Я ничего не выбрасывала и не раздавала. Мы с Сержем всегда знали, что у нас будет еще ребенок.

Правда, мы думали, что рожу его я.

Зазвонил мой мобильный. Номер не определился. Я не хотела отвечать. Уже поздно, и я вполне могла спать.

«Наверное, Светлана, — подумала я, — ну, началось. Ребенок орет, и она не знает, что с ним делать».

— Алле.

Это была Лена. Она говорила шепотом и скороговоркой.

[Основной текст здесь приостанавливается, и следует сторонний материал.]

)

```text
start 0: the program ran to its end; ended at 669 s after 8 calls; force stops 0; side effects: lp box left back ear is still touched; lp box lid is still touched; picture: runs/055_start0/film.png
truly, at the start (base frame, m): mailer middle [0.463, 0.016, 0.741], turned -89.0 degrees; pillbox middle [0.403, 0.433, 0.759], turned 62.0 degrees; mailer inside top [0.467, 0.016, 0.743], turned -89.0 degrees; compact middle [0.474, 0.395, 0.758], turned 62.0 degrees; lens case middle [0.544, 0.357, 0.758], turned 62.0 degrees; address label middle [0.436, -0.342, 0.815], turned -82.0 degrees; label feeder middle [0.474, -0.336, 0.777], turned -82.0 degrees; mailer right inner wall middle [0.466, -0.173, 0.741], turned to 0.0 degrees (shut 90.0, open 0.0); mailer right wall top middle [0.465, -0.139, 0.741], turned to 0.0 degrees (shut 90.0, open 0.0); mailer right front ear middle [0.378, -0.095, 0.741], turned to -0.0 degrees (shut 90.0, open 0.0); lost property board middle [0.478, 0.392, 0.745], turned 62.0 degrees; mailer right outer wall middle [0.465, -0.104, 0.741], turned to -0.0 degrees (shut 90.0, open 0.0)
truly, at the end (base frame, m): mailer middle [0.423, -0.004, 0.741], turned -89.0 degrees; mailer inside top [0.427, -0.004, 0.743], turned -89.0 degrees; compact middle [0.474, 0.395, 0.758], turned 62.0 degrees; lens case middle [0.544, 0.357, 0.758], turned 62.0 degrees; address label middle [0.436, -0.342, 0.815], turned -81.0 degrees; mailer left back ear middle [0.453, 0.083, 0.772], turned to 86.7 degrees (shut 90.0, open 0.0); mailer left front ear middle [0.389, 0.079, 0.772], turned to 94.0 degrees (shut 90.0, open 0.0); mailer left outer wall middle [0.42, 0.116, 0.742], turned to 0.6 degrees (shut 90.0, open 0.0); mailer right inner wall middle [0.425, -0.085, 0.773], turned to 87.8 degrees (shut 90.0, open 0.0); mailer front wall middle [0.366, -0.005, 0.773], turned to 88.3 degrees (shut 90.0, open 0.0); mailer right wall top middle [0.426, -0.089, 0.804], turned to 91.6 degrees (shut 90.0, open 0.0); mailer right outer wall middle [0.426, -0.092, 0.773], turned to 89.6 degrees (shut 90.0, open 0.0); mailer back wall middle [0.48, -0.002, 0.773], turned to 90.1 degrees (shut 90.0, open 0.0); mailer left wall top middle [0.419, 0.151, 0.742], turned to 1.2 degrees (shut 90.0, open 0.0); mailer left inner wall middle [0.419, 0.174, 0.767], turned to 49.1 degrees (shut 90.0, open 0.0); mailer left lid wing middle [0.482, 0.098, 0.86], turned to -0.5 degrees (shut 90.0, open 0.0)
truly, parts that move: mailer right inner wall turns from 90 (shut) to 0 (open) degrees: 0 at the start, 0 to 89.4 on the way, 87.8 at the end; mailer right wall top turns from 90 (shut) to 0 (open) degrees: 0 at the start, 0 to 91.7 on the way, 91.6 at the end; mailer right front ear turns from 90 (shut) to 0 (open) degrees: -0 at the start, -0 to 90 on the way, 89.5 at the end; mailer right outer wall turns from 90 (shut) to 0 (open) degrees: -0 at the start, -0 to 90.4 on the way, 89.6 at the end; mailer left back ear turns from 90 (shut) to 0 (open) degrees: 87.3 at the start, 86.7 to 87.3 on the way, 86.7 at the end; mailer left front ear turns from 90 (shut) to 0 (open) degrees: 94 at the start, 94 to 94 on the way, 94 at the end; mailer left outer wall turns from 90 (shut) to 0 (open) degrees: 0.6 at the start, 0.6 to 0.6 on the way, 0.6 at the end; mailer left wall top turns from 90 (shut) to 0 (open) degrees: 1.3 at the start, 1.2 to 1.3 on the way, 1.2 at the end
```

— Мой приехал из Куршевеля, я взяла трубку, сказала ему, что на тусовке, а он приехал ко мне, звонит сейчас в дверь. Что делать?

Я ничего не поняла.

— Ты сейчас дома? — спросила я.

— Да, да! — зашипела Лена в трубку. — Это я ему сказала, что на тусовке, чтоб он поревновал, а он приехал! — Она кричала шепотом.

— Ну и не открывай ему, раз сказала, что на тусовке.

— Но моя машина внизу стоит, я же не пешком уехала?

— Ну и что? — Я была невозмутима, надеясь передать это состояние подруге. — Ты могла со мной уехать или с Катей.

— Ладно. В общем, не буду открывать. А так хочется! Я соскучилась по нему!

В трубке раздались гудки.

Я бы тоже не открывала. Открыть — каждый может, когда любимый в дверь звонит. А вот проявить характер, дождаться, когда любимый не то что дверь снести — горы готов будет свернуть, чтоб увидеться…

Снова зазвонил телефон.

«Наверное, ушел», — подумала я.

— Ну что, партизанка? Не открыла? — спросила я, сняв трубку.

В трубке ответили после некоторой паузы.

— Вы что там, в войну играете? — Это был голос Вадима.

Я рассмеялась.

— Да, подружка звонила.

— Вову Крысу выпустили под расписку.

— Как? — Я моментально забыла о Лене.

— Ваш водитель отказался от своих показаний. Сослался на то, что был не в себе. Адвокат внес деньги, и Вову выпустили под залог.

Вадим говорил короткими сухими фразами

— Мне наш опер позвонил. Они там все в бешенстве. У них дело разваливается.

— И что же теперь? — спросила я убито.

— Не знаю. — Вадим вздохнул. — Он у них единственный свидетель. Наверное, припугнули. Или денег дали.

— Да, — только и оставалось сказать мне.

— Не расстраивайся, — мягко, как только один он и умеет, сказал Вадим.

Я позавидовала его Регине. Она это может слышать каждый день. «Не расстраивайся» — вместо пошлого «Доброе утро»; «Не расстраивайся» — вечером и, уж конечно, «Не расстраивайся» вместо банального «Как прошел день?».